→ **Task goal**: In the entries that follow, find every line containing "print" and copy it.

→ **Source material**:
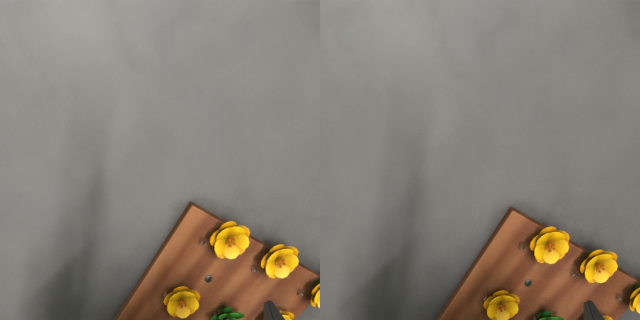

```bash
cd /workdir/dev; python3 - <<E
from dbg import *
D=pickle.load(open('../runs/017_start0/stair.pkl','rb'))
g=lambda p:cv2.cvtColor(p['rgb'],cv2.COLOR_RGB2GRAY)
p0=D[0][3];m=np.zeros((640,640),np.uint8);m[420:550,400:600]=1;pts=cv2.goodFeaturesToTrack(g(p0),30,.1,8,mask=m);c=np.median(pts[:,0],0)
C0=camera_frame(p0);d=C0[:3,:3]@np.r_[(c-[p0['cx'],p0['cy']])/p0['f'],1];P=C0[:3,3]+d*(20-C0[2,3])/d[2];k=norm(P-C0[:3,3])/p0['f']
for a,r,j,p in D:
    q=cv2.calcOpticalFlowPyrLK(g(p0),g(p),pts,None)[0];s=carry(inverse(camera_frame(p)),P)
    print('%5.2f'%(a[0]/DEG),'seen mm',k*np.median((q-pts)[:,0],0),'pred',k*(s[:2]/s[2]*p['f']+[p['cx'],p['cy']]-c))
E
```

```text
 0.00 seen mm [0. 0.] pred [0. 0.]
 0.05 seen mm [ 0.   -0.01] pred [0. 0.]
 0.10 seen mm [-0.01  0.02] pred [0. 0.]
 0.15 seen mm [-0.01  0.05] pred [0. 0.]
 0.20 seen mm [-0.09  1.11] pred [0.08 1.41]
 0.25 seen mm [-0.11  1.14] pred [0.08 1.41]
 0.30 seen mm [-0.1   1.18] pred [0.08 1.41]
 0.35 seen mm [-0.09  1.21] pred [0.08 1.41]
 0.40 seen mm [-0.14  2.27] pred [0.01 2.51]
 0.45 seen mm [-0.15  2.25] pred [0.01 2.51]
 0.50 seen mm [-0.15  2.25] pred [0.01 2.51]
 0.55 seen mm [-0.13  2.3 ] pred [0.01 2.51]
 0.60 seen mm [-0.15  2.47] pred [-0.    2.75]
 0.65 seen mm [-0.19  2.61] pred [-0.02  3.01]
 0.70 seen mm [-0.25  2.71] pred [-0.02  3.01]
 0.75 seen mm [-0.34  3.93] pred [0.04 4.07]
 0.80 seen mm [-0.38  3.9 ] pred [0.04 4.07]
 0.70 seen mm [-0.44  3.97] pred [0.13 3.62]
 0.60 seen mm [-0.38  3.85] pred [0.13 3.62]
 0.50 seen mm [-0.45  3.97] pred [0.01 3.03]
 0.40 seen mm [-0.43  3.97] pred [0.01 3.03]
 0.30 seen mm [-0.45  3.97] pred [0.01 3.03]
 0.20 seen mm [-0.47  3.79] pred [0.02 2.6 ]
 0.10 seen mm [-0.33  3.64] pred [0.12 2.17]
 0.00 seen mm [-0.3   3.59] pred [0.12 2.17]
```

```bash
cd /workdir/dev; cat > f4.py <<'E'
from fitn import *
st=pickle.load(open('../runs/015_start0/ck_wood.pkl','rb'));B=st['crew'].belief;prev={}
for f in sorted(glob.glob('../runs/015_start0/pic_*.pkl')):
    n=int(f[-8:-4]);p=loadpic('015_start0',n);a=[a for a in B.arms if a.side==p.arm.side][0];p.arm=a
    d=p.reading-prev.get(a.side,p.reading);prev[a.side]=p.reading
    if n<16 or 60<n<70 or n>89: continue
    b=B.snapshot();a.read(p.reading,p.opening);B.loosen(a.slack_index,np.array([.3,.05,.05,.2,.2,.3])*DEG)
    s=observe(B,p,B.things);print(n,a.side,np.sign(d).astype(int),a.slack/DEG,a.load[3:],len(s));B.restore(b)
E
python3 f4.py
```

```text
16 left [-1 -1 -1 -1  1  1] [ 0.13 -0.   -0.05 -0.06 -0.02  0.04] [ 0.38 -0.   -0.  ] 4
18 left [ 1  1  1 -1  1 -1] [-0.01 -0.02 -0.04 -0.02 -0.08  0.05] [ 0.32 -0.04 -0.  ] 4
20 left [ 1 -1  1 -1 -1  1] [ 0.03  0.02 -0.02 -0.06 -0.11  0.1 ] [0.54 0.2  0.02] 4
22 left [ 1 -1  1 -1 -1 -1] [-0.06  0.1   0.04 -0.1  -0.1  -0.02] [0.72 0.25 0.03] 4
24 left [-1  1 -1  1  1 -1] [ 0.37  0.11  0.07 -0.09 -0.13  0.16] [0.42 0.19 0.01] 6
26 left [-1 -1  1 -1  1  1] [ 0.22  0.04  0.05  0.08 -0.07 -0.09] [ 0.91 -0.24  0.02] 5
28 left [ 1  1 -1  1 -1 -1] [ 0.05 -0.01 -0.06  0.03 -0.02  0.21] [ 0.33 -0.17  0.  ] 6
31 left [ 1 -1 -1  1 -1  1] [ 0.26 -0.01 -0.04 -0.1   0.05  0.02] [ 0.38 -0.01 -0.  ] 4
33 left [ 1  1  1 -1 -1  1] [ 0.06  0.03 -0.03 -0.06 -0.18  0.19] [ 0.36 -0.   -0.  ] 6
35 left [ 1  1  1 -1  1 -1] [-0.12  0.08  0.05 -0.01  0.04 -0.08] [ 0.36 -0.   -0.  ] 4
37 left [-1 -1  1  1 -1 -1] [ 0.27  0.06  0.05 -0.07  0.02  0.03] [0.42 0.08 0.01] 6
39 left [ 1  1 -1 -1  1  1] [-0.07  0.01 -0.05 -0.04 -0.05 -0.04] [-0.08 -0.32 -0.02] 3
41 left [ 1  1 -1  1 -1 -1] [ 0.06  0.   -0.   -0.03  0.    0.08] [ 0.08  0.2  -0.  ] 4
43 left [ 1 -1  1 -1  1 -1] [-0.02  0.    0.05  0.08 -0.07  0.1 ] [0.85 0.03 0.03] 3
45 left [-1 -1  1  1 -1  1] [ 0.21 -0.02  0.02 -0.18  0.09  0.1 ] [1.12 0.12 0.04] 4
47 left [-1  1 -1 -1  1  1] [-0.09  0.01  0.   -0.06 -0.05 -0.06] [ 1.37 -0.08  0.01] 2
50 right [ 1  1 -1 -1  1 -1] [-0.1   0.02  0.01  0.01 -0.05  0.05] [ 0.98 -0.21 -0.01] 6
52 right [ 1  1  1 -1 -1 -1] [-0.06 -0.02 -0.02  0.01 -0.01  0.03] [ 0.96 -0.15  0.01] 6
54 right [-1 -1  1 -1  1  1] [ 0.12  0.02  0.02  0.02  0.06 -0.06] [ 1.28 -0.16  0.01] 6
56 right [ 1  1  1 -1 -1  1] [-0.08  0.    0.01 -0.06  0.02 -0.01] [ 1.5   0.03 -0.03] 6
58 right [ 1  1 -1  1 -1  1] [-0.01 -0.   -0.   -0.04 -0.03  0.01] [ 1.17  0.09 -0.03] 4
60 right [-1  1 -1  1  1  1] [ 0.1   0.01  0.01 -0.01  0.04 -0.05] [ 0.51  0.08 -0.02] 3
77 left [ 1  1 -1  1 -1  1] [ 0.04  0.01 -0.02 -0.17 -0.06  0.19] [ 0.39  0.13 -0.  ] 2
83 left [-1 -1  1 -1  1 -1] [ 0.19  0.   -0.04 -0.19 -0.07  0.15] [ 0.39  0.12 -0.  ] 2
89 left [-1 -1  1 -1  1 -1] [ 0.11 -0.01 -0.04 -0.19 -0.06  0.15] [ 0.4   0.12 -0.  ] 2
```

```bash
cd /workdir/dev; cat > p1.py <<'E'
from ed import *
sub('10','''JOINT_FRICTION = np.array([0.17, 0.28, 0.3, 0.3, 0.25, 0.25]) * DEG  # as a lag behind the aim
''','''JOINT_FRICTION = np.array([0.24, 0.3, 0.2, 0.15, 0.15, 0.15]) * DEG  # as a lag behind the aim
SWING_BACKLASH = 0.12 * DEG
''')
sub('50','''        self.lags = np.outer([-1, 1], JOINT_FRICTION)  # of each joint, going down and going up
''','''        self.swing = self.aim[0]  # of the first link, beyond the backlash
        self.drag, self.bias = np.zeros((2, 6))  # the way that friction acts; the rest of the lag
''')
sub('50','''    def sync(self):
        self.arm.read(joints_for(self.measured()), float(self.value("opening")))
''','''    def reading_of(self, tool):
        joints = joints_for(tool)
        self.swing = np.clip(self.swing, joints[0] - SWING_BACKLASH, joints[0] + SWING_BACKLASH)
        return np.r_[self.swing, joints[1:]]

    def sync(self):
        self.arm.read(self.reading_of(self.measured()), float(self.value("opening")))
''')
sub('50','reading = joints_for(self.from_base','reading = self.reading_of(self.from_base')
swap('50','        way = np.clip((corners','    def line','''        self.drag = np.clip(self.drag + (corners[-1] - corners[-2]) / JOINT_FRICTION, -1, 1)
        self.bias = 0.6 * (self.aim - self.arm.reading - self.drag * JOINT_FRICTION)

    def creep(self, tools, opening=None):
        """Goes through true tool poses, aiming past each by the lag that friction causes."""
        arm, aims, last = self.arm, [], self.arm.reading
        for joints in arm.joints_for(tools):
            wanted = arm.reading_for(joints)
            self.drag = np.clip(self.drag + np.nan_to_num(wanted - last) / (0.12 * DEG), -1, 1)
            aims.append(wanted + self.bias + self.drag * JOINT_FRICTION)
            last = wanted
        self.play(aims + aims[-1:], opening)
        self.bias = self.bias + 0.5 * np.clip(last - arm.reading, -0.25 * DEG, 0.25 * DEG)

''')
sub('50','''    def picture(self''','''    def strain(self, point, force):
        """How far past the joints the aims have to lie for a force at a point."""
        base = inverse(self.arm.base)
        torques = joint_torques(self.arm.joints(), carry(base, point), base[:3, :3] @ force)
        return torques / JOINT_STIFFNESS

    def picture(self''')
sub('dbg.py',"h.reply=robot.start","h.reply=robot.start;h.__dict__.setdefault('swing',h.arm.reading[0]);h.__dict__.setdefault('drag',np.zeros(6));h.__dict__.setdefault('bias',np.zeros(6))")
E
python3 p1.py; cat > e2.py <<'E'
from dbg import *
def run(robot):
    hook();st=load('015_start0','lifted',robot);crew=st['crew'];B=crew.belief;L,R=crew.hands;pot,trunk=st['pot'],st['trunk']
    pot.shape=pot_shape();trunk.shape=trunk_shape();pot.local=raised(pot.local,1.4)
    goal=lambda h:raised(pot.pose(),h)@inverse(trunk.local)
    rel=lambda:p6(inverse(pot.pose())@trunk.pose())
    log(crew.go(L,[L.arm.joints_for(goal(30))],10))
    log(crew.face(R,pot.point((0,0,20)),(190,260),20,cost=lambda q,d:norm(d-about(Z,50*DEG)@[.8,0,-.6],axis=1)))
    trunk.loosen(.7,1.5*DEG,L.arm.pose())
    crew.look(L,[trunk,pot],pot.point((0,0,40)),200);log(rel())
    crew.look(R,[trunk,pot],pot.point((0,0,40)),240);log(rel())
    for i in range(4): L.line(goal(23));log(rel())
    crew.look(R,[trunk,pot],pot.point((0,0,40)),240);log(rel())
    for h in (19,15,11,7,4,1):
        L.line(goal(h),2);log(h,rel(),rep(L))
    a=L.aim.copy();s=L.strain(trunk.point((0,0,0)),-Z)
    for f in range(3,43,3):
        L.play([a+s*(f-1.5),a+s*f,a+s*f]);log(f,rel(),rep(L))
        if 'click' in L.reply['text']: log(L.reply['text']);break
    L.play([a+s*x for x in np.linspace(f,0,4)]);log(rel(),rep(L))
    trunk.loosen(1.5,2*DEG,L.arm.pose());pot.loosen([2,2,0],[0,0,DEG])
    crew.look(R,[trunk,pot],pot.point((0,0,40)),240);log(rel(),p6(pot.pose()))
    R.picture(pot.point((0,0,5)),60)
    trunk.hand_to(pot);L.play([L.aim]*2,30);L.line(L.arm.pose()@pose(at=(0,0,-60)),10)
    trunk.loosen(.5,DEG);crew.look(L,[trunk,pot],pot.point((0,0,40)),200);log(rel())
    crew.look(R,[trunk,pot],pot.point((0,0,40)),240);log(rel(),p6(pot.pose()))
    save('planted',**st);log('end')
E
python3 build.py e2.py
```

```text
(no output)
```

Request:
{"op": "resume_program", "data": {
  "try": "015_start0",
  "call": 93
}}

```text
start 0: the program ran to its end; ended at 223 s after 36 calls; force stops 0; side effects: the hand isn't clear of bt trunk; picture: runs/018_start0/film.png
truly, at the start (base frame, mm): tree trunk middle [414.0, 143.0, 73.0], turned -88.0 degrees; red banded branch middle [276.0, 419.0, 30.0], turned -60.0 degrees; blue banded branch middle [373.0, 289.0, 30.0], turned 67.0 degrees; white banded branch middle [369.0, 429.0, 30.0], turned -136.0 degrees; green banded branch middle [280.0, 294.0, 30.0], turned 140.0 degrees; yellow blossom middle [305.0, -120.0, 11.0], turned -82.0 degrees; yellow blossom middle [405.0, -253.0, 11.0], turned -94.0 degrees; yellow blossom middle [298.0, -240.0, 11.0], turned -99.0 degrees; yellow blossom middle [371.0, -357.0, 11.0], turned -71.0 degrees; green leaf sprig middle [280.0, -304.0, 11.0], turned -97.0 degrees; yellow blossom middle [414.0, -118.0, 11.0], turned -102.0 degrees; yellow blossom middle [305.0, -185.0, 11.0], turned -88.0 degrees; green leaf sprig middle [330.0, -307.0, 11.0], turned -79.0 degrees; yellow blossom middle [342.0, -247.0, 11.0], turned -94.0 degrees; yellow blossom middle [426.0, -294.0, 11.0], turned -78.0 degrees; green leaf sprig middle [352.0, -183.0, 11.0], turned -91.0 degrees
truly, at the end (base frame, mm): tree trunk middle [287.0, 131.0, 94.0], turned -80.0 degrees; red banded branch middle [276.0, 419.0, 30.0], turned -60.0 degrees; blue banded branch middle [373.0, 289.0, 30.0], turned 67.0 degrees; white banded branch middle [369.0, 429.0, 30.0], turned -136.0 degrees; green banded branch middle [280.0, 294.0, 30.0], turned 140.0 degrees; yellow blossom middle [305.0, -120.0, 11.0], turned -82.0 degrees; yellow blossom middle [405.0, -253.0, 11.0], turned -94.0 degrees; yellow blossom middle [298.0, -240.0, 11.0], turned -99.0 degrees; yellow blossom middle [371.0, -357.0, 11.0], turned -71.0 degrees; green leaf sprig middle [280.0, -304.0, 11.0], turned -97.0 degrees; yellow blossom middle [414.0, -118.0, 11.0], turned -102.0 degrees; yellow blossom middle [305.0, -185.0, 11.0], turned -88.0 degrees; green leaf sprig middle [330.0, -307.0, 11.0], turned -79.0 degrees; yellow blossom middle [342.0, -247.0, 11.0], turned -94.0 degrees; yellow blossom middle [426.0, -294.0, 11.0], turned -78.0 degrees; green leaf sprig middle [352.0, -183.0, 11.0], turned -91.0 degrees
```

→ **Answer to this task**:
    print('%5.2f'%(a[0]/DEG),'seen mm',k*np.median((q-pts)[:,0],0),'pred',k*(s[:2]/s[2]*p['f']+[p['cx'],p['cy']]-c))
    s=observe(B,p,B.things);print(n,a.side,np.sign(d).astype(int),a.slack/DEG,a.load[3:],len(s));B.restore(b)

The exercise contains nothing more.